DVDs In Brief - January 28, 2009

Though the entertainment media was shy about reporting it, the Christian-themed marital drama Fireproof (Samuel Goldwyn) was an enormous hit, parlaying its modest $500,000 budget into a $33 million in church-group cash. But has there ever been a blander troubled marriage than the one between the protagonist (Kirk Cameron) and his wife? Cameron turns to a 40-day, faith-driven handbook to patch up the relationship, but if he went easy on the Internet porn and washed a dish every once in a while, he'd have no problems…

Director Neil LaBute has made six features since his galvanizing debut In The Company Of Men, but does he have anything left to teach us? His overheated racial melodrama Lakeview Terrace (Sony) has an intriguing premise about a black cop (Samuel L. Jackson) who harasses an interracial couple (Patrick Wilson and Kerry Washington) that moves in next door. But before long, LaBute's reliably misanthropic view of humanity hijacks the movie, then pushes it completely off the cliff in the ridiculous final act…

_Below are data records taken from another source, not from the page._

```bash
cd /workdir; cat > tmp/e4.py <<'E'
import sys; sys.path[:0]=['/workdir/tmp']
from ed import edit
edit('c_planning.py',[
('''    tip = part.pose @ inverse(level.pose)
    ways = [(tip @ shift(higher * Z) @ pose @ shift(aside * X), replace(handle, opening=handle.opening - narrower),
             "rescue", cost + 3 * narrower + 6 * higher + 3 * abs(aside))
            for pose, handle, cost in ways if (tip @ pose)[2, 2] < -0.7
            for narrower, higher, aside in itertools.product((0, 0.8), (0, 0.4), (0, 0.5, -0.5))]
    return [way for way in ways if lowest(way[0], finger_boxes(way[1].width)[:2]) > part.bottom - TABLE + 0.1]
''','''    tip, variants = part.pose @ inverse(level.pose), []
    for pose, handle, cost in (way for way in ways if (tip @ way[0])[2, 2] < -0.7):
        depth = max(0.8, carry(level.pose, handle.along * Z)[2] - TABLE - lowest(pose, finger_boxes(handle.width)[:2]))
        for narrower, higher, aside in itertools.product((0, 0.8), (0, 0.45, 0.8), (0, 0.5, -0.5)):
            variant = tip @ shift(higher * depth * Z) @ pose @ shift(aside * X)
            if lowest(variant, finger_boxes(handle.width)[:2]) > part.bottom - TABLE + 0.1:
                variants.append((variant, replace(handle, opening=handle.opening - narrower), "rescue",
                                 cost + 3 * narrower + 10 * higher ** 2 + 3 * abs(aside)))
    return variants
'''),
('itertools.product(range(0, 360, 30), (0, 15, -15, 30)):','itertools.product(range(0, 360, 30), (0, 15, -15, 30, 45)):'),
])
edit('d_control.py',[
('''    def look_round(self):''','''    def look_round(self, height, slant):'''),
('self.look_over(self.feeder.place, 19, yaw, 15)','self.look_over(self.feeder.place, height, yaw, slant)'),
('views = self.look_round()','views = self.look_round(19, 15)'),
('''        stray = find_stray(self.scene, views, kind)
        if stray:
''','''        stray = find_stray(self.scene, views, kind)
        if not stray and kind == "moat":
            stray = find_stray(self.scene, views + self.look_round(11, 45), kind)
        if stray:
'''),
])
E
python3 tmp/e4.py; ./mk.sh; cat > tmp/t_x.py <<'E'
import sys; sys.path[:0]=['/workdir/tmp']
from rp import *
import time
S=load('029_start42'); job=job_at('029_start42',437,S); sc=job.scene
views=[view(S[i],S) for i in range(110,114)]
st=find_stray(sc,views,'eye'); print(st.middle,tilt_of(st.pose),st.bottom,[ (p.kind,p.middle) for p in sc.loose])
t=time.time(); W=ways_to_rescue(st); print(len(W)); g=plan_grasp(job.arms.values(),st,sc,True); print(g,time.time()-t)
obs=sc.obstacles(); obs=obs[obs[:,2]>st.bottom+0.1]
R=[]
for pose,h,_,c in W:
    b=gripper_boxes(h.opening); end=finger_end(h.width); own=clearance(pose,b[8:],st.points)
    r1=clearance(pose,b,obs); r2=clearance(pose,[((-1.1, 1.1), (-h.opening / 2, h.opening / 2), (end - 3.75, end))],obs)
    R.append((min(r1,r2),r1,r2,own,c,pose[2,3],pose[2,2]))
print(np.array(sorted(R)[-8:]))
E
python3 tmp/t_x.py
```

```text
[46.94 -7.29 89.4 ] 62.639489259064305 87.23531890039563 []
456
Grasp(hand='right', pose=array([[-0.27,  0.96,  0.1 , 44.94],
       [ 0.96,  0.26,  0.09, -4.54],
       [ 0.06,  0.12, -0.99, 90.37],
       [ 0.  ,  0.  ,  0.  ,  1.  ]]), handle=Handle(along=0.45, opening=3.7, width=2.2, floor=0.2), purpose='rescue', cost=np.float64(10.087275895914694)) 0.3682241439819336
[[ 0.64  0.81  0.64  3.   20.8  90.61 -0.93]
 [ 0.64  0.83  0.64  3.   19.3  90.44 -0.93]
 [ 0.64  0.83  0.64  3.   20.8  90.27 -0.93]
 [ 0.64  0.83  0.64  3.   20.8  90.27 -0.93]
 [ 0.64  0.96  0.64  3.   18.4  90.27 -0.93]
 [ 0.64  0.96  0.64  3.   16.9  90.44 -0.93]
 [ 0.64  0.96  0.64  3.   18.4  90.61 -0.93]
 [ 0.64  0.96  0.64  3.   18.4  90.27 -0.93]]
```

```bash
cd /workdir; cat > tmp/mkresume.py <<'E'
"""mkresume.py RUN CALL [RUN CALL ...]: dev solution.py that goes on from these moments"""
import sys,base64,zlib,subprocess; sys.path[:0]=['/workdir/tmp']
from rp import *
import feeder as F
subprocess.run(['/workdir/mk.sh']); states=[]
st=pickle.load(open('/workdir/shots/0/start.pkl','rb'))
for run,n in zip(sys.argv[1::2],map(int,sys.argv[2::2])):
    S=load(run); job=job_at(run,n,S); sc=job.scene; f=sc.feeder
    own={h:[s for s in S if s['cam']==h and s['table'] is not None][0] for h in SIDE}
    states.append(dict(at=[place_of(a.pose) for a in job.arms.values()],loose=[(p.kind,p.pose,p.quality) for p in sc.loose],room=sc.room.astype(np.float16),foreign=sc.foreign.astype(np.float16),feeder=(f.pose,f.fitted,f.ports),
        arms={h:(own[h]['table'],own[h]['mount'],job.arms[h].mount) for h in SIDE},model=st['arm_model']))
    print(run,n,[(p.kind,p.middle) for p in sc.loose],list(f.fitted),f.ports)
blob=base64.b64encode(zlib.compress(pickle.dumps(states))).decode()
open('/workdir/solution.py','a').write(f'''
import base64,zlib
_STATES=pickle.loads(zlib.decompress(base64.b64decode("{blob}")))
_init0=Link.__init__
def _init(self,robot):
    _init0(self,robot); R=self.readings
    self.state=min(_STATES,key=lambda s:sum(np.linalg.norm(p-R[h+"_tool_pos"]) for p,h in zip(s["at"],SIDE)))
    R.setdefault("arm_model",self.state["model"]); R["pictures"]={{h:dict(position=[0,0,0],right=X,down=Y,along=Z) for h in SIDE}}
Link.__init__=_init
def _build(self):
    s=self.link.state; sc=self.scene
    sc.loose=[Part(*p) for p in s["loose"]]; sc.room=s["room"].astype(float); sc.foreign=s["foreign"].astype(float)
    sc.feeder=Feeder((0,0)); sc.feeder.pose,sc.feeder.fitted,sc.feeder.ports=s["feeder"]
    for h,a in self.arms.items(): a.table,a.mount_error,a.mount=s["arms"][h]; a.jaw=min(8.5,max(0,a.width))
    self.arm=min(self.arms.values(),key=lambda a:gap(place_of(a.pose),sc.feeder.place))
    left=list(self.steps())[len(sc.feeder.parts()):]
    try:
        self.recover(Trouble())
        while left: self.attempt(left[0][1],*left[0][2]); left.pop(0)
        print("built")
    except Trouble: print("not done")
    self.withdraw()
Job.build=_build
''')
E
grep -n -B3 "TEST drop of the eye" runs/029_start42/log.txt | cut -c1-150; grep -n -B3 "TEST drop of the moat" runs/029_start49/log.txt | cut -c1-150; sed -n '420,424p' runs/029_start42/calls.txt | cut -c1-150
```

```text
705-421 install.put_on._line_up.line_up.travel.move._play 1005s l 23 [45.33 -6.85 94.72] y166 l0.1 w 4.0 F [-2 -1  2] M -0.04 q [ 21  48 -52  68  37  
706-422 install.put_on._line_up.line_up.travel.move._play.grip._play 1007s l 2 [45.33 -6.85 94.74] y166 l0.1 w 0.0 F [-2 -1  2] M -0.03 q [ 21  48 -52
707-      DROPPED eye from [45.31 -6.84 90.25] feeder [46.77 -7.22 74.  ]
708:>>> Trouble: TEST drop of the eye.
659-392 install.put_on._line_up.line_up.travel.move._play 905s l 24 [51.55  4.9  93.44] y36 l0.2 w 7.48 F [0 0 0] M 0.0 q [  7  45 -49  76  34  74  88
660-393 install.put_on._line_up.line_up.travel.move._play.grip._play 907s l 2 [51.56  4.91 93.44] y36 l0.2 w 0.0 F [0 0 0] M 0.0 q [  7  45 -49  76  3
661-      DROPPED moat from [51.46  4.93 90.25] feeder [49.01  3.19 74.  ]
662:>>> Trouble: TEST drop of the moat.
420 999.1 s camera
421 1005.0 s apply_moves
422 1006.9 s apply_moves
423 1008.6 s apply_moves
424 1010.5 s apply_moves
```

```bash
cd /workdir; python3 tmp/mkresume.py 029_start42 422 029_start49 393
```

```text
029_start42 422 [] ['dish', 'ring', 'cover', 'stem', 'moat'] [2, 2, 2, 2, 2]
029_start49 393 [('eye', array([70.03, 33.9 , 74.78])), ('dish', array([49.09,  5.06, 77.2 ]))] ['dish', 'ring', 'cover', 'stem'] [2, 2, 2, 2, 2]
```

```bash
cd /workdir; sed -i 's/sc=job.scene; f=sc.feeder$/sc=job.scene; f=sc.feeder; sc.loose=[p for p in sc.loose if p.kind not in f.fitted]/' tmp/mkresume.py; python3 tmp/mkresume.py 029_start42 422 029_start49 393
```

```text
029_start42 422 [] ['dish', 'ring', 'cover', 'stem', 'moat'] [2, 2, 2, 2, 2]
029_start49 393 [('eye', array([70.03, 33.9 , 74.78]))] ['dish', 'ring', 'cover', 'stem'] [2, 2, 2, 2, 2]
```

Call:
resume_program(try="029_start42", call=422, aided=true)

The brooding cop drama Pride And Glory (Warner Bros.) rotted on a shelf for years, in spite of a cast led by Edward Norton, Colin Farrell, and Jon Voight. And with good reason: It's a dreary, joyless slog through cop-movie and family-melodrama clichés. A tormented detective (Norton) investigates a corrupt cop ring led by his out-of-control brother-in-law (Farrell)…

The almost perversely non-commercial '70s-style social-issue drama The Lucky Ones (Lionsgate) originally boasted a nifty marketing hook in six songs from country mega-stars The Dixie Chicks. Alas, the Chicks pulled their songs, leaving Neil Burger's scruffy road movie about an unlikely friendship formed by Iraq War veterans Tim Robbins, Michael Peña, and a limping Rachel McAdams to die a quicker death at the box office…

The good news: RocknRolla (Warner Bros.), a colorful gangland comedy starring Tom Wilkinson and Gerard Butler, is the best Guy Ritchie movie yet, and a big rebound after his execrable Revolver. The bad news: It's still a Guy Ritchie film.